The Obama administration also will need to strengthen its scientific capacity to tackle the biological threat. Government alone cannot do this; it simply is not equipped to stay at the scientific forefront of the field on its own considering how quickly the landscape of biological risk is changing. Every few months, there is a “bio-Sputnik,” a dramatic advance that leaves the policy community scrambling. Just this year, U.S. and Dutch scientists published groundbreaking research on the how to make the deadly H5N1 virus more transmissible; the Human Microbe Biome Consortium announced that its researchers had mapped microbial DNA; and scientists in Silicon Valley brought down the cost of mapping the human genome to its lowest level ever by using widely available commercial technologies.
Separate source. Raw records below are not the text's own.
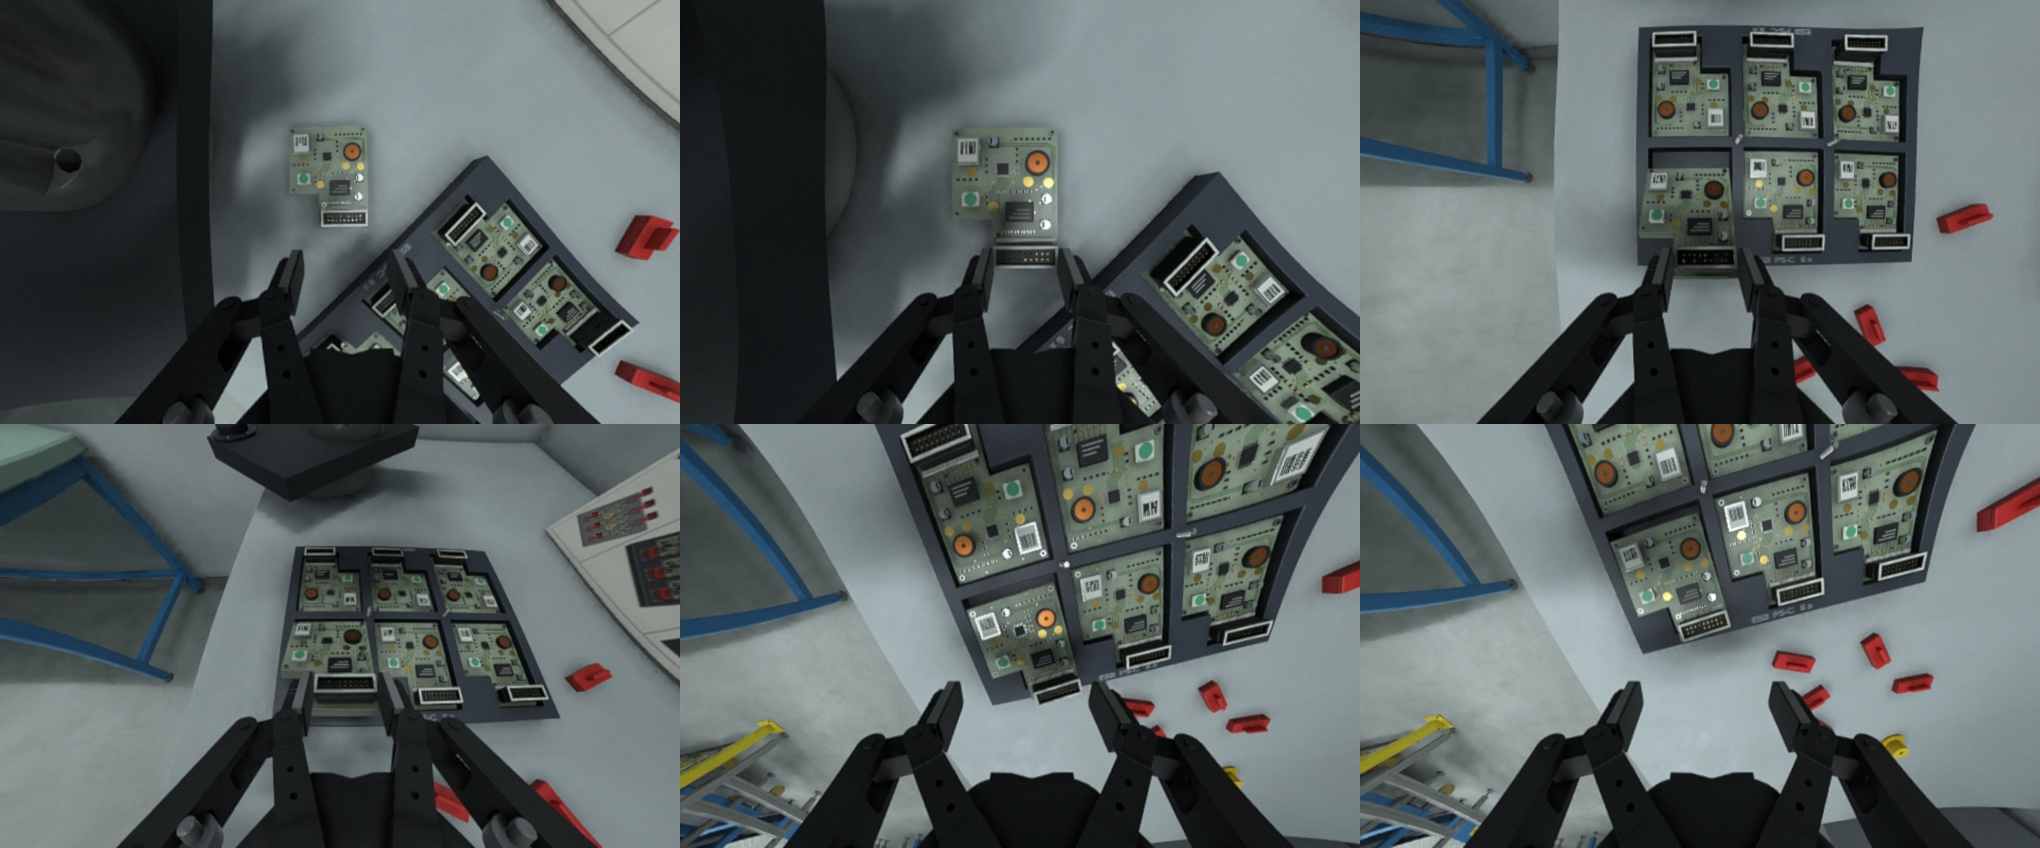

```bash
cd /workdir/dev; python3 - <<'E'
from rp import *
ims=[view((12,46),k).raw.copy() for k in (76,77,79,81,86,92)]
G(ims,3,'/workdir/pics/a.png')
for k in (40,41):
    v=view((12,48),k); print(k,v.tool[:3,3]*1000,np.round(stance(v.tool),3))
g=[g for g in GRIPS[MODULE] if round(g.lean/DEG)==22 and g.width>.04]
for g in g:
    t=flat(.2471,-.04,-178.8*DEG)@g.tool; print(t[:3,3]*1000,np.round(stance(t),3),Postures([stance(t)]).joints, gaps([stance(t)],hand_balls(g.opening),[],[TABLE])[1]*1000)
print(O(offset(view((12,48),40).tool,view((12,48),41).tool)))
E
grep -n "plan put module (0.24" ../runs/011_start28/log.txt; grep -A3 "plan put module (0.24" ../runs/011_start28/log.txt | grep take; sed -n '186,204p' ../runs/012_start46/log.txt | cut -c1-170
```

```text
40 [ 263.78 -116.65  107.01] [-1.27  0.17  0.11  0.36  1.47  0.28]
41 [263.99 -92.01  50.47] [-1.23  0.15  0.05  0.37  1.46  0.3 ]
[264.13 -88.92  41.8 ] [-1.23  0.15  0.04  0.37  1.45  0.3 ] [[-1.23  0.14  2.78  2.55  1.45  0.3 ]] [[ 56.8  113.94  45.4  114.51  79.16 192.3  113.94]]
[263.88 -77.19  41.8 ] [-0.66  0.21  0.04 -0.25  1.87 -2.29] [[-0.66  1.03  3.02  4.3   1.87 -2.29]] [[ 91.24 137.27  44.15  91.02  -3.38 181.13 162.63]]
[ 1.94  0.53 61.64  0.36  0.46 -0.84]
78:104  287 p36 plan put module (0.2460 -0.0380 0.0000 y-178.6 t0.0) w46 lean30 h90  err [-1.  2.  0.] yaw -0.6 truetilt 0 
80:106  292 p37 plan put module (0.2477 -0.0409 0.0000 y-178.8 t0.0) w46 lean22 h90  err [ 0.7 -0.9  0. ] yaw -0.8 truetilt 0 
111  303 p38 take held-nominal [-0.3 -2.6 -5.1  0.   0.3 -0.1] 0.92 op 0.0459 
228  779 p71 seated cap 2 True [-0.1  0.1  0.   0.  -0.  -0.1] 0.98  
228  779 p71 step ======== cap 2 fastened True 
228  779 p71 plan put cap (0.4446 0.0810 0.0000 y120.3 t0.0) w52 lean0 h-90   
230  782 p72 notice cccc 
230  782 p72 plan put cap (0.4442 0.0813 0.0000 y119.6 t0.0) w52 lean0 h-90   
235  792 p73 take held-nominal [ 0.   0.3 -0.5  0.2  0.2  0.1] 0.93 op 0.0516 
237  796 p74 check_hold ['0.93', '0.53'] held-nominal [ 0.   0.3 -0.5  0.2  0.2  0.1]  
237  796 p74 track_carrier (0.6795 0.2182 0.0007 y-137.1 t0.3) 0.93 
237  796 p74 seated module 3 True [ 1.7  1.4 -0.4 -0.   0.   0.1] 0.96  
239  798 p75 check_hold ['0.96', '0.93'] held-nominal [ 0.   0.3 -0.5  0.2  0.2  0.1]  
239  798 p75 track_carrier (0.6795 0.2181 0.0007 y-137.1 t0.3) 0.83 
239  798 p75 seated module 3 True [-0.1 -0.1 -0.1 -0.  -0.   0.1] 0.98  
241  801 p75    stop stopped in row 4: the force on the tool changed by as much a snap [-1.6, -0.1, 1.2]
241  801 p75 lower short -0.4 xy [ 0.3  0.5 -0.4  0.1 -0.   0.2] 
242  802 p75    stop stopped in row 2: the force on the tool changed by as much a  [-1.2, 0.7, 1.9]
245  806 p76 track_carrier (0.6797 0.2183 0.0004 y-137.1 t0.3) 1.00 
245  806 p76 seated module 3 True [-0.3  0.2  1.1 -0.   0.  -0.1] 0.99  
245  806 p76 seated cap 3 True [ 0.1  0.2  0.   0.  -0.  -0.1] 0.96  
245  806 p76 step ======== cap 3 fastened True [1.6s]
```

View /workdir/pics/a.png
To adapt to that rapid pace, the government must do more to promote a public-private partnership with the life sciences community to build a culture of responsibility. Much of the focus so far has been on keeping dangerous pathogens locked up in secure facilities. Security is an important element but is not by itself sufficient. The approach must ensure ethical, safe practices in this rapidly expanding field. More and better cooperation with academia and industry would not only help prevent misuse, but also could help contribute to U.S. defenses against possible biological attacks. Denying an adversary the intended effect of biological weapons use remains an important priority in any comprehensive approach. Advances in human immunology and in the development and manufacture of medical countermeasures, such as more-effective vaccines and broad-spectrum antibiotics, now permit enhanced defenses that were impossible even as recently as the 1990s.

There is a wealth of successful and unsuccessful experience on which to draw as the next administration works to bolster public-private cooperation. Since 2001, the Department of Health and Human Services has worked with industry to stockpile enough smallpox vaccine to protect the entire country in case of an attack. The effort has greatly reduced the risk of smallpox. With further cooperation, the threats posed by anthrax, plague, tularemia, and viral hemorrhagic fevers could be mitigated as well. Unfortunately, attempts to engage private industry in developing new medical countermeasures often have been limited by economic realities: The profit margins are slim, and contracting with the government is not easy. Importantly, those hurdles have not proven universal. The government was able to build the necessary partnerships with the commercial pharmaceutical industry to develop medical countermeasures and build the capacity for manufacturing vaccines for pandemic influenza in response to the 2009 H1N1 outbreak.

Clearly, more could and should be done to improve cooperation and consultation on biological threats across industry, academia, and government. The new administration should therefore ensure that the president’s science adviser is someone from the life sciences community, to act as a bridge between private knowledge and public interest. He or she must work with industry and academia and do so in a manner that is sufficiently clear and transparent to minimize conflict-of-interest concerns. Effectively bridging the confidence gap will be essential but difficult, given the growing divide that has spread between government and the life sciences field over the past several decades, with private industry closely guarding its scientific prowess and the government fumbling in past attempts to engage academia and industry.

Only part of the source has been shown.